PETER ILJITSCH TCHAIKOVSKY 1840–1893
SLEEPING BEAUTY DORNRÖSCHEN
DRAMATIC SYMPHONY ARRANGED BY KRISTJAN JÄRVI
Sleeping Beauty is undoubtedly one of the greatest and most iconic theatre music compositions
of all time. Yet it’s also a fairytale ballet that many seem to have heard about but don’t really know.

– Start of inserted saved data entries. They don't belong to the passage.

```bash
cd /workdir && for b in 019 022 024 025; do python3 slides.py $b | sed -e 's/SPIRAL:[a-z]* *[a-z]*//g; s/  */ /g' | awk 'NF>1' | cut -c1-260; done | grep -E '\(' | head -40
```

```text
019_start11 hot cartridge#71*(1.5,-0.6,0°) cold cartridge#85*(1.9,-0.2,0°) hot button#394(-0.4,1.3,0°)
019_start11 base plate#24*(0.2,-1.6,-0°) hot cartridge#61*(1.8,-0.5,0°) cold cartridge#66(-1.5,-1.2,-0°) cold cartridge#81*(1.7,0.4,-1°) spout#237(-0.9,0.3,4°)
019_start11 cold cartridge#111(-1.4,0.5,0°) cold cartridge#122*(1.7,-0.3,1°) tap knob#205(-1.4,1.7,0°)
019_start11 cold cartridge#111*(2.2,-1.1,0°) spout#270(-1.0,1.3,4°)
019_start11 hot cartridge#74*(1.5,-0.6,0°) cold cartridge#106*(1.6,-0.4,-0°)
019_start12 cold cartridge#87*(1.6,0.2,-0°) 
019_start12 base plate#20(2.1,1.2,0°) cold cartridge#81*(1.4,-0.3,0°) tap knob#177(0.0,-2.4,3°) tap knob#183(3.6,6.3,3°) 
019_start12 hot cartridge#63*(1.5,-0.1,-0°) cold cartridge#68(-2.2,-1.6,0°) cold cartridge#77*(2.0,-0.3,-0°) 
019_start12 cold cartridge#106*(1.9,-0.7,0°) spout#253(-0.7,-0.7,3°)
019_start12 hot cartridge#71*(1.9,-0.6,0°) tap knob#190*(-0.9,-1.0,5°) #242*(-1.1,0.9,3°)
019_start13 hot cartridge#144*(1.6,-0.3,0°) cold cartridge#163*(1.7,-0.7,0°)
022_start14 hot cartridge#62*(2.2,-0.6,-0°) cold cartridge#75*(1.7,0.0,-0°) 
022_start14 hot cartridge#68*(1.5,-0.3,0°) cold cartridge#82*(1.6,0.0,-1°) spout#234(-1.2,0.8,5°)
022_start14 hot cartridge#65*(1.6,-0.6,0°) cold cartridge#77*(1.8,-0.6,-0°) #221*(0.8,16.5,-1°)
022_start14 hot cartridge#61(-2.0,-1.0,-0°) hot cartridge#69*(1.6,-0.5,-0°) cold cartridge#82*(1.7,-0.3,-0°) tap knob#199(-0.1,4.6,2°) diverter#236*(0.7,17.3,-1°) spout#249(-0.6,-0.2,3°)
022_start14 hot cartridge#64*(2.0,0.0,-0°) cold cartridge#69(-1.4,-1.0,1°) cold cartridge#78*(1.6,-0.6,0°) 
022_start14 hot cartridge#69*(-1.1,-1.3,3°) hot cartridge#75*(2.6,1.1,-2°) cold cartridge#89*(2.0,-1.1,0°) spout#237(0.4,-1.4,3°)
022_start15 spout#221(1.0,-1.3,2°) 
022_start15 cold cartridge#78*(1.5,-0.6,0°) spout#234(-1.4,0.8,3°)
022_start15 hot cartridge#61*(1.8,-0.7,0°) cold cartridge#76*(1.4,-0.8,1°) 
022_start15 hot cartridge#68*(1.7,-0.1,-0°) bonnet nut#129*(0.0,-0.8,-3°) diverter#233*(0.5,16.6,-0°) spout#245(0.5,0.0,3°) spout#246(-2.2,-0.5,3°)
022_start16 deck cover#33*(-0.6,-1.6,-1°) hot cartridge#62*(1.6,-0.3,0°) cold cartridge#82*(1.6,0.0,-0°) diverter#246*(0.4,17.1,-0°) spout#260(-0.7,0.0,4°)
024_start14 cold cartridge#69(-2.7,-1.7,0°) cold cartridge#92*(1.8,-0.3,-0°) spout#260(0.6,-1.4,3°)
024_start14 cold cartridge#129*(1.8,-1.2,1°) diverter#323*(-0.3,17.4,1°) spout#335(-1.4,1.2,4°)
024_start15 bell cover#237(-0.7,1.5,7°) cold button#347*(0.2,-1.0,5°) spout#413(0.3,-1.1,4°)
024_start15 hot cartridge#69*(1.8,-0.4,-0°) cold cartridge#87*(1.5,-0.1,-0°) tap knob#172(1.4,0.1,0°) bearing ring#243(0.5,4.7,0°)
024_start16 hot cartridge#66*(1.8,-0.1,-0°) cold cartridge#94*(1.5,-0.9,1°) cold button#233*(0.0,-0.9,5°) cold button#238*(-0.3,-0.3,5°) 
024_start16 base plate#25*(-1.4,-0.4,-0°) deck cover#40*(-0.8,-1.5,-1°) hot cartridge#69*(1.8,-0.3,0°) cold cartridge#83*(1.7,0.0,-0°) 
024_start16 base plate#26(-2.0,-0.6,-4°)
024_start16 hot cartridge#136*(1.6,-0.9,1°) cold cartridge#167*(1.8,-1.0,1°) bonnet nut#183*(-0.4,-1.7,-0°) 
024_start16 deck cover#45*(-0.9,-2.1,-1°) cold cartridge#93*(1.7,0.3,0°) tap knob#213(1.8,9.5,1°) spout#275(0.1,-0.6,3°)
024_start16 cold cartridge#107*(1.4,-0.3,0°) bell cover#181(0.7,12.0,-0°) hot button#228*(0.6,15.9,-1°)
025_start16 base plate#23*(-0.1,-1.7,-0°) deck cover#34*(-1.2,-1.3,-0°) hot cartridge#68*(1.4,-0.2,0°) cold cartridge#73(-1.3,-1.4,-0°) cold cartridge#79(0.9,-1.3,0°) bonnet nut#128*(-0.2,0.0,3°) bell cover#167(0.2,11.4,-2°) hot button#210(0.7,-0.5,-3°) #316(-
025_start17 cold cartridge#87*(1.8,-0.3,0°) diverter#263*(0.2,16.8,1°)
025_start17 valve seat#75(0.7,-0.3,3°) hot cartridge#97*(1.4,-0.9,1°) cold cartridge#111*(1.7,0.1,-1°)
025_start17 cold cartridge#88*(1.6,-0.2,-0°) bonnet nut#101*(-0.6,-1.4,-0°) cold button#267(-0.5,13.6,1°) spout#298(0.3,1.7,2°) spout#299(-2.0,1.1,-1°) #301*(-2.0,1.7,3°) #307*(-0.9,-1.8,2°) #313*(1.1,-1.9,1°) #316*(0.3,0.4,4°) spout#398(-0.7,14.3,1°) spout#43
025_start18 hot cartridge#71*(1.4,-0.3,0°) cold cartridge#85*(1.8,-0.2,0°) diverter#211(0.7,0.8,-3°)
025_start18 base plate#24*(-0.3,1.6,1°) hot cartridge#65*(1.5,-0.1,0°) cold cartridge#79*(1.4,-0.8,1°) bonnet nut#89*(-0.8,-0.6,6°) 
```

This recording shares the spirit of my previous Tchaikovsky releases on Sony – of The Snow
Maiden and Swan Lake – in bringing to life the wonder and enchantment of these great fairytale
pieces, which have fallen into a strange category of art that has lost some of its appeal in the
theatre world with the evolution of technology. One can imagine, for example, The Snow Maiden
finding its place as an audio-visual concert experience, or presented as a musical film like Disney’s
Frozen, which has its roots in Hans Christian Andersen’s The Snow Queen.
Great music will always remain great music, but it constantly needs to be updated, not only interpreted.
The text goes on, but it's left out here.